Жеребец взвился на дыбы, храпнул и, легко бросая ноги, пошёл по степи. Табун развернулся и бросился следом.
Иеродиакон уехал ни с чем. Злой был и уже не вдыхал ароматные запахи, но лишь сопел сухим носом. Уж очень ему приглянулась караковая кобылка, а может быть, вслед за отцом настоятелем подумал: «А неплохо бы на лихой тройке проскакать». Старший над табунщиками, не зная, как его улестить говорил:
— Оно мужика согнать, конечно, можно… К тому же приблудный, с базара взяли… Но одно сказать должно — лошадиное дело тонкое. А он лошадник, где такого возьмёшь?..

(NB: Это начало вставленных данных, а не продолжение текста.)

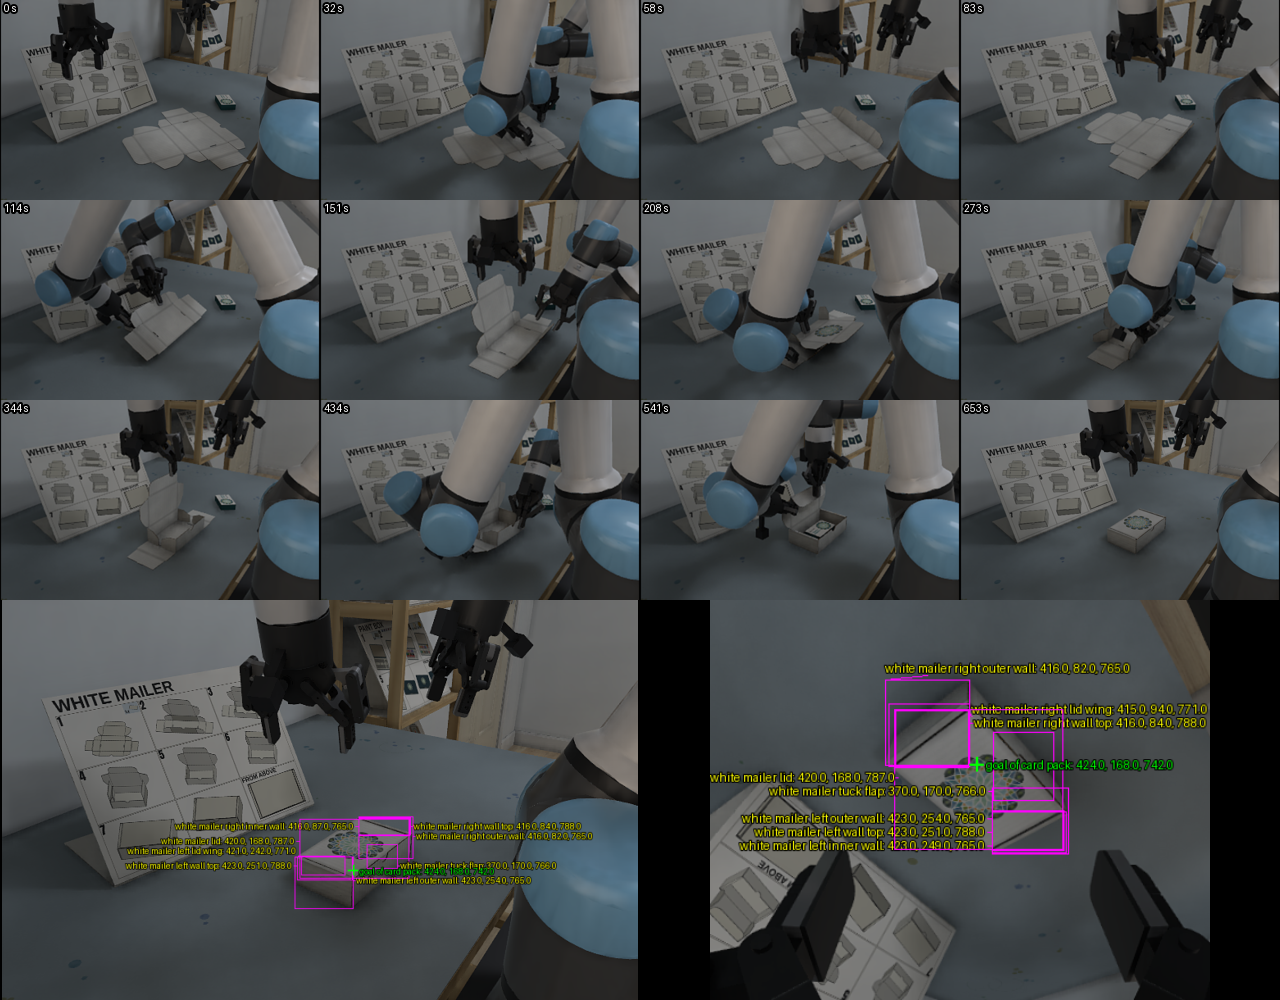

И кивал, кивал головой, подтыкал в телеге под ноги иеродиакону соломку.
Монастырский настоятель, выслушав иеродиакона, послал к табунщикам старого монаха Порфирия. Не хотел лишних разговоров среди братии и знал, что Порфирий добром решит там, где и смирные подерутся.
Монах приехал и сразу подступил к Степану:
— Что ж лошадь не отдал?
— Так на племя…
— А где она?
— Да вон, — указал кнутовищем Степан, — гуляет.
Порфирий увидел лошадь. Она шла иноходью по полю, и грива стелилась по ветру. Монах посмотрел, посмотрел и перевёл глаза на Степана. Отметил: высокий лоб у мужика, не тронутые монгольской кровью глаза, мягко переходящая к подбородку скула. И вот баловался монах запретным винцом, иные грехи за ним числили, однако он, в отличие от многих из монастырской братии, не одну свечу сжёг, листая древние монастырские летописи, и так, по жизни шагая, всё приглядывался, присматривался, сообразить хотел, для чего божья душа на землю является. И сейчас, глядя на Степана, так подумал: «О племени мужик заботу имеет, а лошадки-то не его. Знать, не о себе у него боль». И, глубоко веря в русскую натуру и ещё раз утверждаясь в своей вере, сказал:
— Пускай гуляет лошадка… Пускай… Игумен обойдётся.
Монастырскому настоятелю тройку, конечно, сбили, но караковая осталась в табуне.
Старый монах Порфирий, глядя на лихую эту тройку и сидящего в ней игумена, сказал:
— Э-хе-хе… Беды российские произрастают от безмерного богатства земли нашей да и оттого, что на Руси каждый себе царь. — Хлопнул от досады по пыльной рясе.
Игумену слова те передали, но он только посмеялся. Балованный был, ох балованный и жить хотел сладко.